TI RENNES, 20 septembre 2001
CERCLAB - DOCUMENT N° 1757
TI RENNES, 20 septembre 2001 : RG n° 01/000836
(sur appel CA Rennes, 24 octobre 2002 : RG n° 01/06590)
Extrait : « Les deux contrats soumis à la signature de Madame Y. dépassent le simple cadre de prestations de services publicitaires puisqu'il s'agit de la location de matériels et de la fourniture de prestations informatiques qui échappent à la compétence professionnelle de la demanderesse exploitante d'un commerce de lingerie féminine et n'ont donc pas de rapport direct avec l'activité qu'elle exerce.

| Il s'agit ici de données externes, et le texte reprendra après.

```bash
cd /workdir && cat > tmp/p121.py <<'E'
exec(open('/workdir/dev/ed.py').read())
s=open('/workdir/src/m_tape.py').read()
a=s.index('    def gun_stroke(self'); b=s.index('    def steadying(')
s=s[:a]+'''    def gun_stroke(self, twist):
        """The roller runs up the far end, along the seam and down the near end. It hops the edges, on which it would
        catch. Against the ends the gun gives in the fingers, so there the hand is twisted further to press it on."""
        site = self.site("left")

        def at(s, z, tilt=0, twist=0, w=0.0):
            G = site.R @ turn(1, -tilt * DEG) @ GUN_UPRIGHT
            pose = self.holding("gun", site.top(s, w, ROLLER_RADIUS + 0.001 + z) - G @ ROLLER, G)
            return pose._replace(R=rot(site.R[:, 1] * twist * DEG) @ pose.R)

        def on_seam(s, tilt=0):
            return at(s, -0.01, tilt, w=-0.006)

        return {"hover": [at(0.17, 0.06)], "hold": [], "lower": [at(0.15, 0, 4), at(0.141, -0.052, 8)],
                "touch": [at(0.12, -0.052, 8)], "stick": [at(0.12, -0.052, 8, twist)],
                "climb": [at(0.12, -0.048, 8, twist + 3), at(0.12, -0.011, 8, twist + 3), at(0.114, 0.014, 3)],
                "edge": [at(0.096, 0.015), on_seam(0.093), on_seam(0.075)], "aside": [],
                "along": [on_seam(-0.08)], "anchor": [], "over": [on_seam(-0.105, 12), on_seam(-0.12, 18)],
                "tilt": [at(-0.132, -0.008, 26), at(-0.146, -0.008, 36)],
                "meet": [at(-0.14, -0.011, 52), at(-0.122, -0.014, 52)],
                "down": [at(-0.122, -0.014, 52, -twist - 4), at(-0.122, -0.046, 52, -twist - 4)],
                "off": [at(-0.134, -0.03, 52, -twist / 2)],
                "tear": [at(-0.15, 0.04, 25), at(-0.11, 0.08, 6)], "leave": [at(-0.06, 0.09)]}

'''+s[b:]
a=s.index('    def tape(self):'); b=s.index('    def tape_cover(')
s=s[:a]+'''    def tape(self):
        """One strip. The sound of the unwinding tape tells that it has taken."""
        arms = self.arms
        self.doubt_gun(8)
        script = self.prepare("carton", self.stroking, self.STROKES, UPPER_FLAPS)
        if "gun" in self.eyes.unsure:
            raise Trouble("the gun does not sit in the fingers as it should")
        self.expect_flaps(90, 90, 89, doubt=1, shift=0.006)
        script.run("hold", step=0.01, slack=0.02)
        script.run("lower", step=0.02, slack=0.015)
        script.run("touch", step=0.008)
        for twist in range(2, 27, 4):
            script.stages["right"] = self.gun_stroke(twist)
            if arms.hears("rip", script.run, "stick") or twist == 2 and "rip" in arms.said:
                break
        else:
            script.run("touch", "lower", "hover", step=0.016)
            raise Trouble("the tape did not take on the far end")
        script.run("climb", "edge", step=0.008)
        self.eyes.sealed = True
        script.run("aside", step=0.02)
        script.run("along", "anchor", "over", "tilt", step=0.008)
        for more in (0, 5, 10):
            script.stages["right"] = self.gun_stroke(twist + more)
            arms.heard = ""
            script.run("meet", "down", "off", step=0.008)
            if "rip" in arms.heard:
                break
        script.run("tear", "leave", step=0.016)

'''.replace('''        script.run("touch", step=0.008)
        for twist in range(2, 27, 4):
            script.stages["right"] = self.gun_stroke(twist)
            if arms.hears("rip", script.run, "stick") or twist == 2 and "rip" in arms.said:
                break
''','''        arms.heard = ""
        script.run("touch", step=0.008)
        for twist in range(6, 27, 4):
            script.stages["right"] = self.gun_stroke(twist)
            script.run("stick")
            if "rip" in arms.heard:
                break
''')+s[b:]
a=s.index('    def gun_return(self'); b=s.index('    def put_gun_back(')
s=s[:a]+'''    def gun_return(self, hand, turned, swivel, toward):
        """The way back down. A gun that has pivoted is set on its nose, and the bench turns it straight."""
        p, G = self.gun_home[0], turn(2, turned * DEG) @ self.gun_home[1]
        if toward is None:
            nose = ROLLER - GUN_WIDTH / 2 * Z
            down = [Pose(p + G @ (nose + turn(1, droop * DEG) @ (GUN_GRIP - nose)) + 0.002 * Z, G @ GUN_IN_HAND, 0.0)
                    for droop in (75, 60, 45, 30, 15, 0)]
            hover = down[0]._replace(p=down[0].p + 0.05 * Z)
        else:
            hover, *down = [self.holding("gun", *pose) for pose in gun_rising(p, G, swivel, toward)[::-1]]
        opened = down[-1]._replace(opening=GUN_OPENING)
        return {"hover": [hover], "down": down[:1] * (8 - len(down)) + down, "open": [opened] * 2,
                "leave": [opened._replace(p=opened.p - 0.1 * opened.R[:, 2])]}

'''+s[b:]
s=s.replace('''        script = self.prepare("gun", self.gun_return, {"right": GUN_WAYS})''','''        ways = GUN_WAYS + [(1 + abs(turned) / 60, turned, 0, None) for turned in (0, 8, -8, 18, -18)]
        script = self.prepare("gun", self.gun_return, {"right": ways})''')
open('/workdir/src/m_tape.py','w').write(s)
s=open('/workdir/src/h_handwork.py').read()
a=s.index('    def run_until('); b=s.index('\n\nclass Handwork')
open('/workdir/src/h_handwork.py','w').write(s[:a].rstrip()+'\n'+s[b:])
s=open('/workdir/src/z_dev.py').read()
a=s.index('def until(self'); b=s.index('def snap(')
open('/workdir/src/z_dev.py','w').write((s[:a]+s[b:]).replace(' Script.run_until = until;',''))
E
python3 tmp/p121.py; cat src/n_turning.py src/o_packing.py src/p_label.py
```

La stipulation de l'article 1 des conditions générales des contrats qui précise que la commande est faite pour les besoins de l'activité professionnelle du client, n'a d'autre objet que de détourner les dispositions légales protectrices des personnes démarchées en excluant les personnes contactées par la SA FOCADINE du bénéfice de la réglementation.
Les contrats en cause ne sauraient donc être exclus des dispositions des articles L. 121-21 et suivants du Code de la Consommation qui s'appliquent à la SA FOCADINE, dans la mesure où cette société qui pratique et fait pratiquer le démarchage est intervenue sur le lieu de travail de Madame Y.
[…] Les mentions de l'article 1 des conditions générales qui rappellent que toute commande passée est ferme et définitive sont nulles et non avenues en ce qu'elles sont exclusivement destinées à amener le client à abandonner le droit de renonciation dont il dispose par l'effet de la loi ».
TRIBUNAL D’INSTANCE DE RENNES
JUGEMENT DU 20 SEPTEMBRE 2001
ÉLÉMENTS D’IDENTIFICATION DE LA DÉCISION (N.B. : mention ne figurant pas sur l’original)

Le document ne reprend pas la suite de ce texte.